My husband and I had been married for two years when we decided to start trying to have a child. My younger sister already had two children and I was very excited to start trying for a child of my own.
After four years of trying to fall pregnant and going the in vitro route where many medical professionals tried to help me conceive, I felt a sense of complete helplessness. It was a bitter pill to swallow, but I had to accept it.
We start talking about adoption
Fortunately, the whole process made our marriage stronger and we could even laugh over some of the situations that came with my infertility. For instance, some medical texts related to infertility were so difficult to understand with all the Latin words that we required Latin translation to understand them.
We began talking about the possibility of adoption as the idea of not having children was intolerable. My only hesitation came from a feeling that I may not love an adopted child as much as a biological one.
We made the decision to approach an adoption agency and put down our names. It was a long 18 months wait before we received the call.
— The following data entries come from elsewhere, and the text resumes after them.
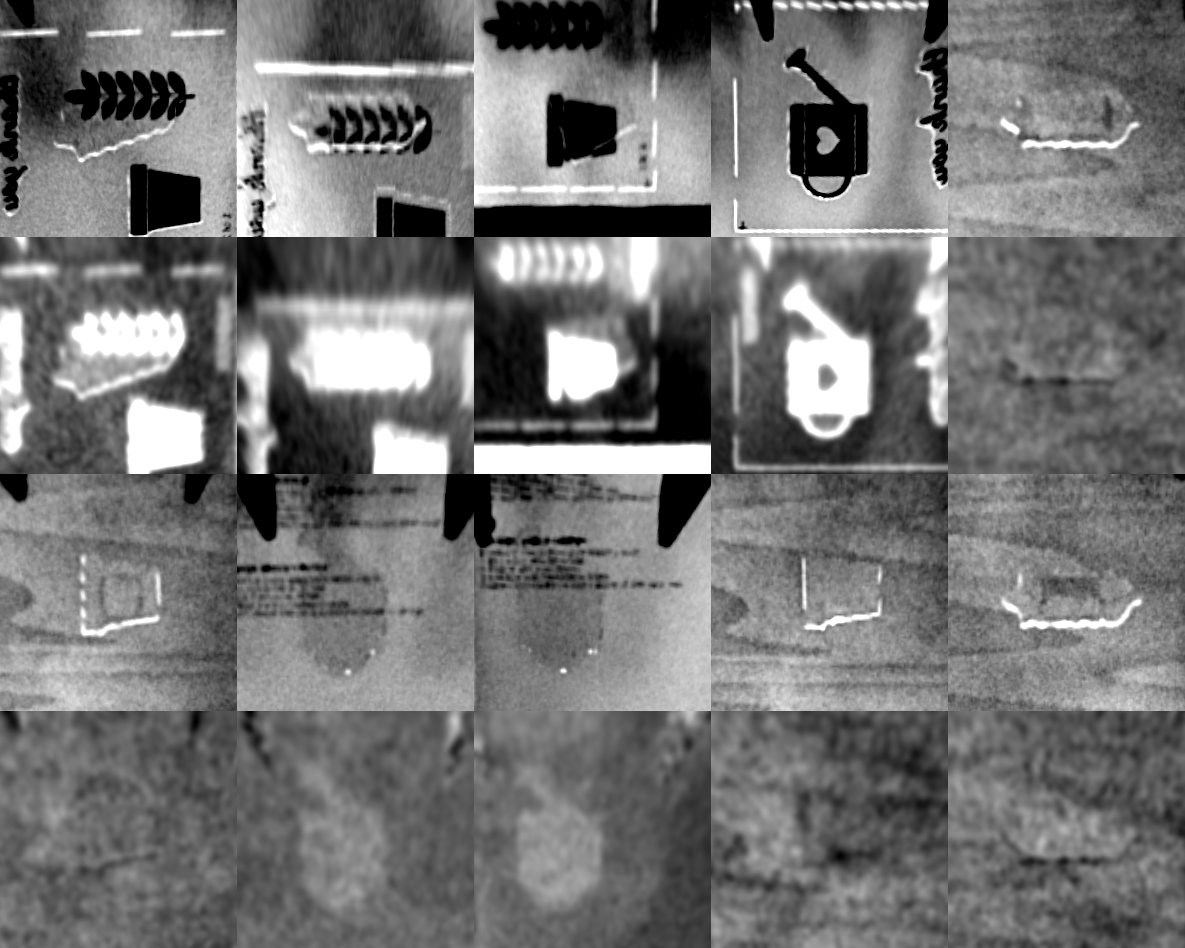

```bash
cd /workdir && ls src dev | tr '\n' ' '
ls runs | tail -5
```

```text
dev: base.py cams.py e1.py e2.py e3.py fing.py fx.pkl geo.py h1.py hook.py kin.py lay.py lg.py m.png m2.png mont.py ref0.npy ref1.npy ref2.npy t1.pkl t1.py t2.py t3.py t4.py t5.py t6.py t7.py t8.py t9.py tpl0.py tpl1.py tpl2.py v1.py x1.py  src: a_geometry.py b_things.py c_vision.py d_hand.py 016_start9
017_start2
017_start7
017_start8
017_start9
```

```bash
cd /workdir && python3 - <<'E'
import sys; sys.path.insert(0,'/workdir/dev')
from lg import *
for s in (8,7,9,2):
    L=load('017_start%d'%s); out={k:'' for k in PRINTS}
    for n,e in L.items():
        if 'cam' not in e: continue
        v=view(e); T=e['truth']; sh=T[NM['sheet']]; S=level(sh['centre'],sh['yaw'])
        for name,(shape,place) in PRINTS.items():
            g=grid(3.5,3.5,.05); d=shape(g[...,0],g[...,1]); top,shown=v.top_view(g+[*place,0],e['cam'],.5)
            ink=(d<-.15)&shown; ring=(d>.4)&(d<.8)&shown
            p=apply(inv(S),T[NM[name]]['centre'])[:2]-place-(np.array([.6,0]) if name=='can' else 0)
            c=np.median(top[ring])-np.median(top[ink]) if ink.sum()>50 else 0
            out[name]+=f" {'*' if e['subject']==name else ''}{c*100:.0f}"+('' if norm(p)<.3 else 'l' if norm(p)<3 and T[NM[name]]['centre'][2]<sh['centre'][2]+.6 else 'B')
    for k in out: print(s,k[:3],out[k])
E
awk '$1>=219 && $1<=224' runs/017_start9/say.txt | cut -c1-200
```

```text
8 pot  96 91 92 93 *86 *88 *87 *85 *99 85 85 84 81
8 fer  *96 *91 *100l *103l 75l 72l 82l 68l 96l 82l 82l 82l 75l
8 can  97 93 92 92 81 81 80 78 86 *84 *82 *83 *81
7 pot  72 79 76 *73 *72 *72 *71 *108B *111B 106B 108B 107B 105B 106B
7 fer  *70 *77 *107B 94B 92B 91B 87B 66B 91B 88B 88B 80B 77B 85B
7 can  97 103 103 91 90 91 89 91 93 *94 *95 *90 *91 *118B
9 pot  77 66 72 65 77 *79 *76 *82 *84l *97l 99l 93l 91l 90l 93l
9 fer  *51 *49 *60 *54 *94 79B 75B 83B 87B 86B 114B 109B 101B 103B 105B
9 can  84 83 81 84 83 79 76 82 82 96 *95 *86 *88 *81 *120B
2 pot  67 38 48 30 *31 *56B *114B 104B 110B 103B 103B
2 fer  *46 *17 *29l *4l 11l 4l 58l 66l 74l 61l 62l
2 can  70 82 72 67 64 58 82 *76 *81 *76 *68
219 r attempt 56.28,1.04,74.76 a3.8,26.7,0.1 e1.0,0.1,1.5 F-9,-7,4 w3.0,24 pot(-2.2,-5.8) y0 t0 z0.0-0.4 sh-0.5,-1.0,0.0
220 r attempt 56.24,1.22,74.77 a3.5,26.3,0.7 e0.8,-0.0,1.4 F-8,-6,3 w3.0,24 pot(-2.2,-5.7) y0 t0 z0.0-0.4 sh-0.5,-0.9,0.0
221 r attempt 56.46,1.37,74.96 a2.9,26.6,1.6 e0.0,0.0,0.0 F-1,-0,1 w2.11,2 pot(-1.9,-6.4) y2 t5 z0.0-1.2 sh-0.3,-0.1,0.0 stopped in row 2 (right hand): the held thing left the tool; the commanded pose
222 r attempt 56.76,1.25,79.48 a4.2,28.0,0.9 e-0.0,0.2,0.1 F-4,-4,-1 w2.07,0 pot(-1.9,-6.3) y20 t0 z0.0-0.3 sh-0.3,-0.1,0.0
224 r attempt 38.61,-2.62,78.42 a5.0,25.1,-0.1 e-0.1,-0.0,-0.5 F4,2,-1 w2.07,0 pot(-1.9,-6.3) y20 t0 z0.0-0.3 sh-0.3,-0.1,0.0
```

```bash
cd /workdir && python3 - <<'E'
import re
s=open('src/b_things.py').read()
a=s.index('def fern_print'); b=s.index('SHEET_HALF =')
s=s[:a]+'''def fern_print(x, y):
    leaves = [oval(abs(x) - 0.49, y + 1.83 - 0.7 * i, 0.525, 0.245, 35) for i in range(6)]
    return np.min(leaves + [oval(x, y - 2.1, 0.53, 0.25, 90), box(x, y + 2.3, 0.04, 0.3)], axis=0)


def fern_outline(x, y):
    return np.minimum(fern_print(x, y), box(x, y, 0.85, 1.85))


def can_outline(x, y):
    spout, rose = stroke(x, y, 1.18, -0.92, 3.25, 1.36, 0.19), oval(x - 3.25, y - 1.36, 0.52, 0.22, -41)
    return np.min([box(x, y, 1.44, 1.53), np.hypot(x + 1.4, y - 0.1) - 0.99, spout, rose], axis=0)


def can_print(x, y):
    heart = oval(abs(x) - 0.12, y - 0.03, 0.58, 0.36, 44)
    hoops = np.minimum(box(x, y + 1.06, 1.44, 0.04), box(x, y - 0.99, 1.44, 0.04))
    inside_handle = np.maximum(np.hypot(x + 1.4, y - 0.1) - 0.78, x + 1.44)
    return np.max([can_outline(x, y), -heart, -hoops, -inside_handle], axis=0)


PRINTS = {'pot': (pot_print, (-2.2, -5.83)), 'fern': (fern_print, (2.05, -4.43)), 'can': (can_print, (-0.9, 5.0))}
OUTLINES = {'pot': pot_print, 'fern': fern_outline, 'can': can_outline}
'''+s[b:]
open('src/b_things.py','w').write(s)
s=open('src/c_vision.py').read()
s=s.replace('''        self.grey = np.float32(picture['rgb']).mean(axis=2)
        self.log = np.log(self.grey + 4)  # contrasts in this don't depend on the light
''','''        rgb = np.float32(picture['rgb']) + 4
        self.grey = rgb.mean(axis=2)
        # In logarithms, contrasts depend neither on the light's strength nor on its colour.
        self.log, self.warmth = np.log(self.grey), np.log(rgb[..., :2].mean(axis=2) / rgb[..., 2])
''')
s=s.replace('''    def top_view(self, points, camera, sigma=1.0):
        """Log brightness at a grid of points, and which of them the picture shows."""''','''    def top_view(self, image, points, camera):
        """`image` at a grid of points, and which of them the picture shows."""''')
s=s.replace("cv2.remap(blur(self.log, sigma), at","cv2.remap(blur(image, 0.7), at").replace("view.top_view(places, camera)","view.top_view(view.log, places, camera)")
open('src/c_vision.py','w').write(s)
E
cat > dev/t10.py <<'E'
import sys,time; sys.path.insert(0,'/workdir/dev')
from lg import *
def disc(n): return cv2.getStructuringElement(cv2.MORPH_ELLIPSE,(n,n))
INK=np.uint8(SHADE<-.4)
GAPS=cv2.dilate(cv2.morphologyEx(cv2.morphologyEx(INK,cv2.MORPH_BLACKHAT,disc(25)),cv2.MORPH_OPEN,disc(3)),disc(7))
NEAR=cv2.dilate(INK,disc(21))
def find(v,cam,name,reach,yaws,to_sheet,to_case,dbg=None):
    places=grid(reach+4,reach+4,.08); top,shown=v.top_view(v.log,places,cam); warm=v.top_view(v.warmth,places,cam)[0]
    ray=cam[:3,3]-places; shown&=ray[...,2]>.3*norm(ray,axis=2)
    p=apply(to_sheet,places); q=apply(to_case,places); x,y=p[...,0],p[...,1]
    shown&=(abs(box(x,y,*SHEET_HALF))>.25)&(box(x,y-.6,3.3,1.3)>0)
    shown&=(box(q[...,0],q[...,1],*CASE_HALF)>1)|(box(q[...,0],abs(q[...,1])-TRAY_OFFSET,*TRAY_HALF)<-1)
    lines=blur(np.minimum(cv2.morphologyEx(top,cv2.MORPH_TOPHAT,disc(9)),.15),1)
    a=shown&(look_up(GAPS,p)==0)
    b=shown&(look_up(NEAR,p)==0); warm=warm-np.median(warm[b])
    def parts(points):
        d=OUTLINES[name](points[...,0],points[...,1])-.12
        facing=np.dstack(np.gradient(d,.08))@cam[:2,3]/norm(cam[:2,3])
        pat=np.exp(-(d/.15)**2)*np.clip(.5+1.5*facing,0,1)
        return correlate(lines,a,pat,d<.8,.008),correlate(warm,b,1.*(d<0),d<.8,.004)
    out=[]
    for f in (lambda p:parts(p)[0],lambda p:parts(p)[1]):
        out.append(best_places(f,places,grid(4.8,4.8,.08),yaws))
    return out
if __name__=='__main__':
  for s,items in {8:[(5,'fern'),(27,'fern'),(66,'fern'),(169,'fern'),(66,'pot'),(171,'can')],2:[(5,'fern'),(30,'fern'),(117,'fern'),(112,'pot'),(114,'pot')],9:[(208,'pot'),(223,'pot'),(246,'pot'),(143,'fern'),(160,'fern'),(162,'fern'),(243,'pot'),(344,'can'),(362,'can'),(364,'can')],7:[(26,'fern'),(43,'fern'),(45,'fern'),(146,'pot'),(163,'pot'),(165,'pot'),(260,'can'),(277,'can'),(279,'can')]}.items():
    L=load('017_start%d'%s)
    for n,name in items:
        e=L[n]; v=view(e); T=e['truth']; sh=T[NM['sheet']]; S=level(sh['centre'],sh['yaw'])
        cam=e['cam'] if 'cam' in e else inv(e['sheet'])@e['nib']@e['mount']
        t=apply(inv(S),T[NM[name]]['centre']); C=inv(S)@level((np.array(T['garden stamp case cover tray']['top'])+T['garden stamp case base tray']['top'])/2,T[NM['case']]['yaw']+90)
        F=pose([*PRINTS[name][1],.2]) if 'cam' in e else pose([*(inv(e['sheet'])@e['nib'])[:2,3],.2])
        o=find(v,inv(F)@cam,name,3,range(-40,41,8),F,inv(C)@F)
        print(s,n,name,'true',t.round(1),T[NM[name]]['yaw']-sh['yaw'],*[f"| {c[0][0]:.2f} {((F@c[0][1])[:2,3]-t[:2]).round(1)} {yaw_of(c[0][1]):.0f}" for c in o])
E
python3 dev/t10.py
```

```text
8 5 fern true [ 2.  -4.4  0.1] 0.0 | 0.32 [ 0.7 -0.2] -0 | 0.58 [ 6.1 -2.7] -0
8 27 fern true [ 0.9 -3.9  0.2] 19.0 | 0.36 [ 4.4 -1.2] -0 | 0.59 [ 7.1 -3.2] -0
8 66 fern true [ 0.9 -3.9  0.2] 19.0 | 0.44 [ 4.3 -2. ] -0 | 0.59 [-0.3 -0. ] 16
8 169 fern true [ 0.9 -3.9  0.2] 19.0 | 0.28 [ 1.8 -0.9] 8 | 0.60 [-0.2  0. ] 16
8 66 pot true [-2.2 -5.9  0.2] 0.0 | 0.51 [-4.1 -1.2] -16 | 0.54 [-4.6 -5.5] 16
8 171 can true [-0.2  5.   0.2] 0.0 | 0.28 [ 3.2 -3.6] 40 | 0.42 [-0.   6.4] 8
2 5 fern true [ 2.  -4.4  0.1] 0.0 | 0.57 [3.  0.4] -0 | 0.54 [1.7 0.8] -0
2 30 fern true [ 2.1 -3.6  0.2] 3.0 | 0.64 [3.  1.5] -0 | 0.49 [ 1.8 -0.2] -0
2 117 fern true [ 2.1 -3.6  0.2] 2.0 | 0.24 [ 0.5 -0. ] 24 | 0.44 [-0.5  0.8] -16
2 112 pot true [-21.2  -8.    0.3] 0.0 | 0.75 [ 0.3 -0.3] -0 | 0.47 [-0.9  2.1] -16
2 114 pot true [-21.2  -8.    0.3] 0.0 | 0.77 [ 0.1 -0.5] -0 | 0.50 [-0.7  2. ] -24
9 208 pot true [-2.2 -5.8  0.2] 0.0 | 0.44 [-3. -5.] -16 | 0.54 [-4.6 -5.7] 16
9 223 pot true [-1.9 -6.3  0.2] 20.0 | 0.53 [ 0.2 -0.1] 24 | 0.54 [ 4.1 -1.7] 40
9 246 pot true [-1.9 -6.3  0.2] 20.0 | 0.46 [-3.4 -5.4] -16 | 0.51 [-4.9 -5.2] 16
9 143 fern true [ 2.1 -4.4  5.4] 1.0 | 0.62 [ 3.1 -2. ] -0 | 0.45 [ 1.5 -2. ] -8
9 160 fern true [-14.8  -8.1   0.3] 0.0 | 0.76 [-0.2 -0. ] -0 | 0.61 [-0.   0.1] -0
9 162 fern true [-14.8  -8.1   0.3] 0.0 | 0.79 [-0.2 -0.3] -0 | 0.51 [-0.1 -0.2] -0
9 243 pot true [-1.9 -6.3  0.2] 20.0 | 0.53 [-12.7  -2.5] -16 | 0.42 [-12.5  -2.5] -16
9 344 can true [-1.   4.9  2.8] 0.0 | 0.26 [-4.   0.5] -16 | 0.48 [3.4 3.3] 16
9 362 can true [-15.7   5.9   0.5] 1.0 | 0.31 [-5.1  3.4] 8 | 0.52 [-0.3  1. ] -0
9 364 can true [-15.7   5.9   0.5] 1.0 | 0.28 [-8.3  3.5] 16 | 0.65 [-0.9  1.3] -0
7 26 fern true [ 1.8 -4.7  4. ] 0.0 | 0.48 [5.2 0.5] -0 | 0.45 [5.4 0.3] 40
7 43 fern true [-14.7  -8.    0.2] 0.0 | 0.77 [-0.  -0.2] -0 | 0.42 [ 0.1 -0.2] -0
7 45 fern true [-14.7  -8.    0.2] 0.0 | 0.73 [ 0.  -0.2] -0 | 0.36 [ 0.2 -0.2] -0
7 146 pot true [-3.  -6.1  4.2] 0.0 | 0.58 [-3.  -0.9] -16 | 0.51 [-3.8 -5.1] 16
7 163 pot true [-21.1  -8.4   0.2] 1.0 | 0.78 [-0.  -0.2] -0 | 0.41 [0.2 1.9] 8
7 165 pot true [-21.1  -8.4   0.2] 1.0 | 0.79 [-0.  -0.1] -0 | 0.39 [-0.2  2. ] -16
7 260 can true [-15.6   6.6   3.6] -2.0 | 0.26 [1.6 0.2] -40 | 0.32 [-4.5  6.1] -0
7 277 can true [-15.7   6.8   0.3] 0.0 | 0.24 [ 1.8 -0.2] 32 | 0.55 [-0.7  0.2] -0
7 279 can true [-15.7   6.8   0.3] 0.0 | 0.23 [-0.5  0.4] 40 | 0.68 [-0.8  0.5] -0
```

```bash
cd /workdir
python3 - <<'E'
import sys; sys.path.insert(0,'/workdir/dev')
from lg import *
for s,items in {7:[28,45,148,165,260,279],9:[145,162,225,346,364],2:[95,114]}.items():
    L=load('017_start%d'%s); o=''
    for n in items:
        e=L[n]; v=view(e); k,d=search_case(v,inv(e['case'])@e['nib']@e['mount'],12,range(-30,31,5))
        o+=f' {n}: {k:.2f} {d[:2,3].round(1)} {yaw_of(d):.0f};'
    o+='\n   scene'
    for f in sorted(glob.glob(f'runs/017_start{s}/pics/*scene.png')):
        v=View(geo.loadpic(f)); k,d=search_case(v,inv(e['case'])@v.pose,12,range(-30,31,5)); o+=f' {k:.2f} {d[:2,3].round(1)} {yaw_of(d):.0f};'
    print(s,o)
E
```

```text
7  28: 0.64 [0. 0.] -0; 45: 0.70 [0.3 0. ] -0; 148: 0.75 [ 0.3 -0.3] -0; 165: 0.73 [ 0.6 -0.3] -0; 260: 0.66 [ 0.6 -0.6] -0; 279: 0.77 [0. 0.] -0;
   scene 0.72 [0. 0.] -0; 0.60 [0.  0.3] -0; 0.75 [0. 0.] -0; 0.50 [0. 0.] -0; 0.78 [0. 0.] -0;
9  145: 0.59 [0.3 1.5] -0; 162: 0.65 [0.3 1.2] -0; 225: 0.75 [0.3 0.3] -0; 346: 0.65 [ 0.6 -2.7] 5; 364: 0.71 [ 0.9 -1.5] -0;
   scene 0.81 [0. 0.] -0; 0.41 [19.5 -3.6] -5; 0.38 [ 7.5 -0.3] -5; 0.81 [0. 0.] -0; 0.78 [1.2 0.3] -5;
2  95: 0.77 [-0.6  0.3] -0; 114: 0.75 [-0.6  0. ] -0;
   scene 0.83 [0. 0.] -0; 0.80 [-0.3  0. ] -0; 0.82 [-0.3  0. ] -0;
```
A woman who was seven months pregnant with a girl had chosen us.
We talked with the birth mother several times over the phone. Although the conversations were a bit awkward, it was obvious that she wanted the best for her baby and was in such difficult circumstances she saw no other option but to give her up for adoption.
The mother goes into labor
When we received a call that the birth mother was in labor, we drove to the hospital as fast as we could. My emotions were mixed because I couldn’t help wondering whether she would change her mind about the adoption at the last minute and we would have to make the drive home without a baby.
Another fear was that I would see the baby and not feel any bond with her because she hadn’t grown inside my body. It was also the first time we would actually meet the birth mother and I wondered what she would think of us.
Love at first sight
Eventually, we arrived at the hospital and the mother was still in labor. We could sit with her and offer our support. After a few hours, a healthy baby girl announced her appearance with a loud cry.
Now came that crucial time when the birth mother saw her daughter for the first time and faced that heartrending decision of having to give her up. Would she change her mind?
As soon as I saw the baby, I felt the first pangs of love and didn’t know whether I would be able to face the disappointment if the mother decided to keep her. She stuck to her decision and we left the hospital with our precious daughter.
I couldn’t believe that I had ever had doubts about being able to love her. As I took care of her, I would stop and just stare at her face, not believing that she was really ours. It was no different for my husband who adored his daughter from day one. We both felt compelled to hold her, hug her and kiss her all the time.
When our daughter came into our lives, it changed us forever. Being parents to her has had its challenges at times but we never fail to look back on that day we brought her into our home as the greatest of miracles.